La Secretaría de Relaciones Exteriores (SRE) prepara una reforma para negar la expedición o renovación del pasaporte mexicano a las personas registradas como deudoras alimentarias morosas en el Registro Nacional de Obligaciones Alimentarias (RNOA). La medida todavía no está vigente: forma parte de un anteproyecto que se encuentra en proceso regulatorio y requeriría ser aprobado, publicado y puesto en vigor antes de aplicarse.
La propuesta plantea incorporar al artículo 46 del Reglamento de Pasaportes y del Documento de Identidad y Viaje una nueva causal de impedimento para realizar el trámite. Antes de autorizar un pasaporte nuevo o una renovación, la Cancillería podría consultar la situación del solicitante en el RNOA y rechazar la solicitud cuando exista una inscripción vigente como deudor alimentario moroso.

El alcance de la restricción estaría limitado a quienes aparezcan formalmente en el registro por incumplir el pago de una pensión alimenticia. No se aplicaría, de acuerdo con el proyecto, a cualquier persona que tenga una controversia familiar, una reclamación pendiente o un conflicto relacionado con obligaciones de manutención si no existe una inscripción oficial en el RNOA.
La medida tiene como antecedente un cambio legal aprobado en mayo de 2023. Desde entonces, la Ley General de los Derechos de Niñas, Niños y Adolescentes contempla el Registro Nacional de Obligaciones Alimentarias y permite que las autoridades soliciten un certificado de no inscripción para diversos procedimientos. Entre ellos se encuentran la obtención del pasaporte o del documento de identidad y viaje, las licencias para conducir, ciertos actos ante notario y la participación en candidaturas a cargos de elección popular.

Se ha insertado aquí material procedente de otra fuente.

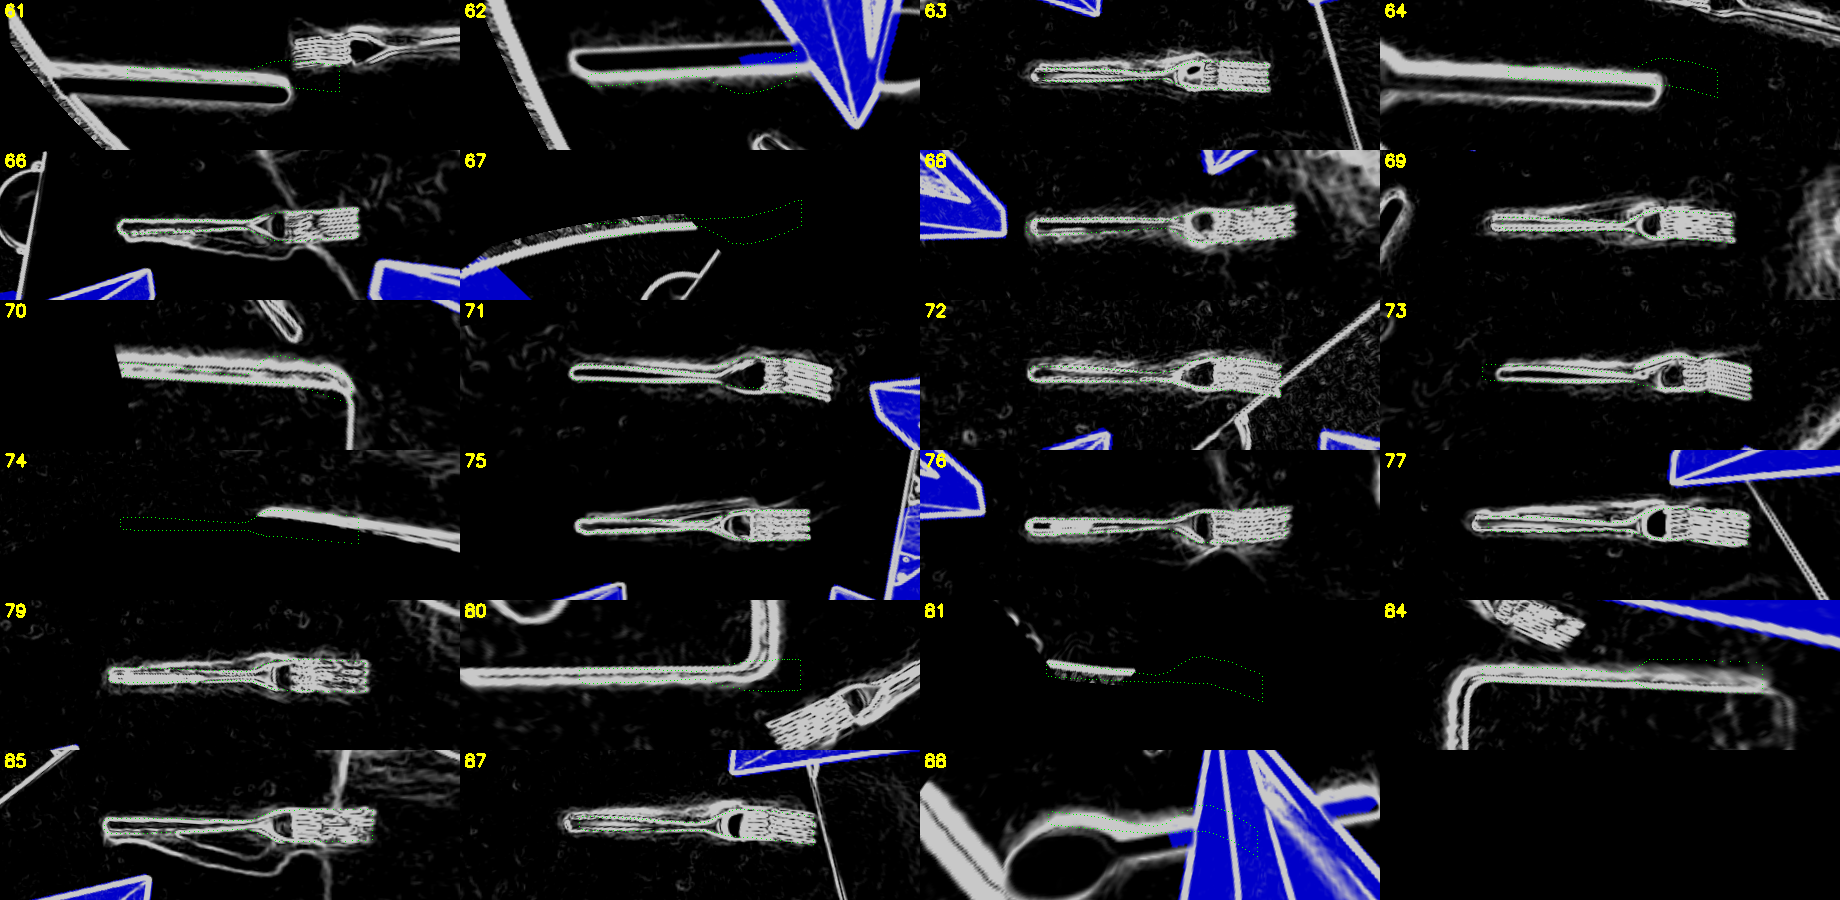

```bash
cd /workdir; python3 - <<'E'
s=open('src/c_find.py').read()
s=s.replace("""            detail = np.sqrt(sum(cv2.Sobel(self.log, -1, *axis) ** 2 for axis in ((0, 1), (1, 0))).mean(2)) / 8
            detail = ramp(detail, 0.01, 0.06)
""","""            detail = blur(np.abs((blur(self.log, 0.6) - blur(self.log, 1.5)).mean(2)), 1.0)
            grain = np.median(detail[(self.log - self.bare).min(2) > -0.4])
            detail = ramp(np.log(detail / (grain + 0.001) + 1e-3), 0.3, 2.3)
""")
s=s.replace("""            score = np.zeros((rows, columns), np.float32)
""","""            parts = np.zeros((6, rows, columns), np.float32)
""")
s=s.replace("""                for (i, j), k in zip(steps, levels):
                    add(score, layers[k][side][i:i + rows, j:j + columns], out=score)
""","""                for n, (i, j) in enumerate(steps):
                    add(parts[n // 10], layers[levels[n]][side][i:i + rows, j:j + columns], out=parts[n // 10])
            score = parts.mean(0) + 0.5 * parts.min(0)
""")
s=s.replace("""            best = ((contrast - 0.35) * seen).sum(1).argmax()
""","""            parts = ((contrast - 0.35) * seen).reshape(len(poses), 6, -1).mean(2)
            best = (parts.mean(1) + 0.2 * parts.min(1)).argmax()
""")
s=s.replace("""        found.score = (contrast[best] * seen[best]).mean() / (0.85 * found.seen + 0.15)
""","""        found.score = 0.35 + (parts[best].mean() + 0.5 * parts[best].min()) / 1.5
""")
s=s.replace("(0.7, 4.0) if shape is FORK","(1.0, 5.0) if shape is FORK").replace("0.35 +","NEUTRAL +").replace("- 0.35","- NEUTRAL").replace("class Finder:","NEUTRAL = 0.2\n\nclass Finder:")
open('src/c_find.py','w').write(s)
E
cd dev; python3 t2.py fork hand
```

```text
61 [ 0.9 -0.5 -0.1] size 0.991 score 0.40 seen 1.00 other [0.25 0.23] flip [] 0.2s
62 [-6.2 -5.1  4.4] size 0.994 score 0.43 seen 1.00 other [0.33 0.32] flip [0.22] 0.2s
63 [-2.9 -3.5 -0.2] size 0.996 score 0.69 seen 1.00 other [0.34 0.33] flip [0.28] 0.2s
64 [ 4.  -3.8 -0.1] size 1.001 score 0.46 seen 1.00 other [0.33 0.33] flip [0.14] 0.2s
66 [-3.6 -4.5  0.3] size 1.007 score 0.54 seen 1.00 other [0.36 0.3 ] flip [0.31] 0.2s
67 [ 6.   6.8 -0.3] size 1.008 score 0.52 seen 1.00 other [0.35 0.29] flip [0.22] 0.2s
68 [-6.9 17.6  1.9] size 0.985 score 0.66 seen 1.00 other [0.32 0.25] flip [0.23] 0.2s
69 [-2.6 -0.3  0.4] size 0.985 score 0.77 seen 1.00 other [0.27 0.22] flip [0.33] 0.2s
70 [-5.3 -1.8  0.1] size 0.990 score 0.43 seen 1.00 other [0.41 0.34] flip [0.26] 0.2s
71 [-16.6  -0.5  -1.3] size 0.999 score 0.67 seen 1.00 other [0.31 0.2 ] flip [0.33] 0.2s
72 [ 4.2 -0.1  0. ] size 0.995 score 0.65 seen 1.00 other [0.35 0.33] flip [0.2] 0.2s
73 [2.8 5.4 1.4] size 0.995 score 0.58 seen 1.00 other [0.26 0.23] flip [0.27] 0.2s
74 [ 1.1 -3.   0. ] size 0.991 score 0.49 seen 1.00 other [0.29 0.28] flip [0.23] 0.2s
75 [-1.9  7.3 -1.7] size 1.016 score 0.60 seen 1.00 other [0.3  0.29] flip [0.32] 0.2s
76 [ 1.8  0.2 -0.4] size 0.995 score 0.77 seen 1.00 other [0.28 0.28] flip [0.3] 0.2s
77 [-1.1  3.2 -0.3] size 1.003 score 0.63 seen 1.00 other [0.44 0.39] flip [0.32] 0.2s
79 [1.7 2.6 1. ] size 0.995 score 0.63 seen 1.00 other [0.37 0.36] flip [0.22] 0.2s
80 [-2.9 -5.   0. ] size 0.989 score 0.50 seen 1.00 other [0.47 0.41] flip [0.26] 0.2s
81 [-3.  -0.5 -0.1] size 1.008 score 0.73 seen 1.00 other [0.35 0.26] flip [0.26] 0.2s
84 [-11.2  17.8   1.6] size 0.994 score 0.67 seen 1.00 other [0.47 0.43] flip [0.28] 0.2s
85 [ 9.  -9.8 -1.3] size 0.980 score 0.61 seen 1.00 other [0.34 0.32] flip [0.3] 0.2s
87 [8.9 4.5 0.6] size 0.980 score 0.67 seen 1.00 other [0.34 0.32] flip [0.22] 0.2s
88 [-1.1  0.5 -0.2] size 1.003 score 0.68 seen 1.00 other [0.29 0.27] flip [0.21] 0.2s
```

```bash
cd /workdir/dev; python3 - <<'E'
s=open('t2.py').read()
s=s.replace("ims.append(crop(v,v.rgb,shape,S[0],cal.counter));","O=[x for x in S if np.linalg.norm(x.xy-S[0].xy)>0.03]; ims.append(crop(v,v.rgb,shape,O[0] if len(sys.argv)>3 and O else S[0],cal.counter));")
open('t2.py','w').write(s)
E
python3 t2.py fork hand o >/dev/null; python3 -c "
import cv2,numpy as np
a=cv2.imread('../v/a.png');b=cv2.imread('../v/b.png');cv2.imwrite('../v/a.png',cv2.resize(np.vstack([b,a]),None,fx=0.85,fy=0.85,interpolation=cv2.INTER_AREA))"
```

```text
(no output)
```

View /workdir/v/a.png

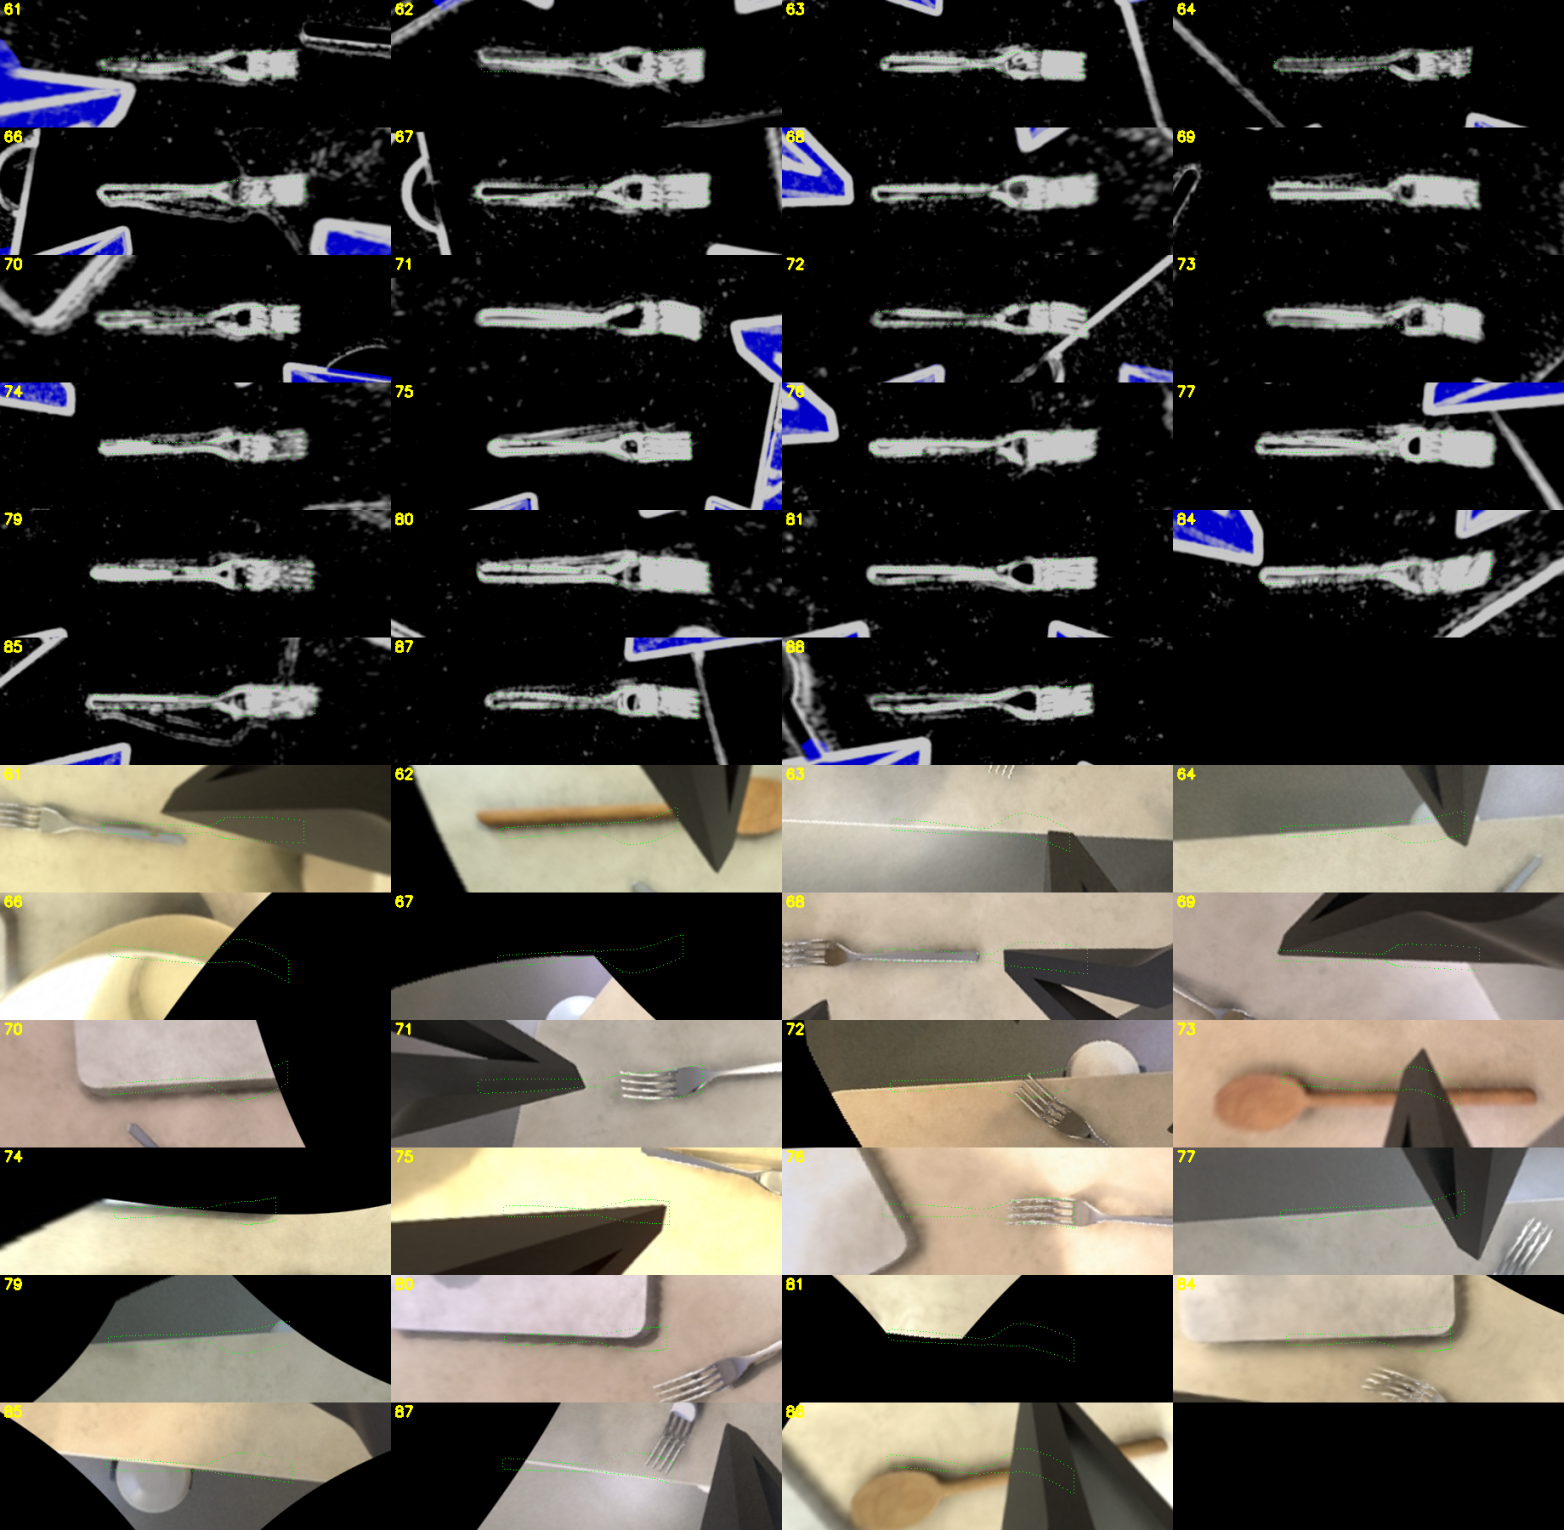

El artículo 135 Sexties de esa ley establece que las autoridades de los tres órdenes de gobierno deben realizar las acciones necesarias para instrumentar esos requisitos. Con la reforma reglamentaria, la SRE incorporaría de manera expresa la condición relacionada con el RNOA dentro de las reglas específicas para expedir pasaportes.
La inscripción podría dejar de impedir el trámite cuando desaparezcan las circunstancias que la originaron. Para ello, tendría que regularizarse la situación correspondiente y actualizarse la información por parte de la autoridad competente. La propuesta tampoco contempla cancelar automáticamente los pasaportes que ya fueron expedidos: los documentos emitidos antes de la entrada en vigor conservarían su validez hasta la fecha de vencimiento indicada.
Por tanto, el efecto se concentraría en las personas que intenten obtener un pasaporte nuevo o renovar uno vencido después de que las modificaciones sean aprobadas y comiencen a aplicarse. La restricción para tramitar el documento sería distinta de las medidas de restricción migratoria previstas en el artículo 135 Septies, que buscan impedir la salida del país de personas inscritas como deudoras alimentarias morosas cuando exista riesgo de evasión de sus obligaciones.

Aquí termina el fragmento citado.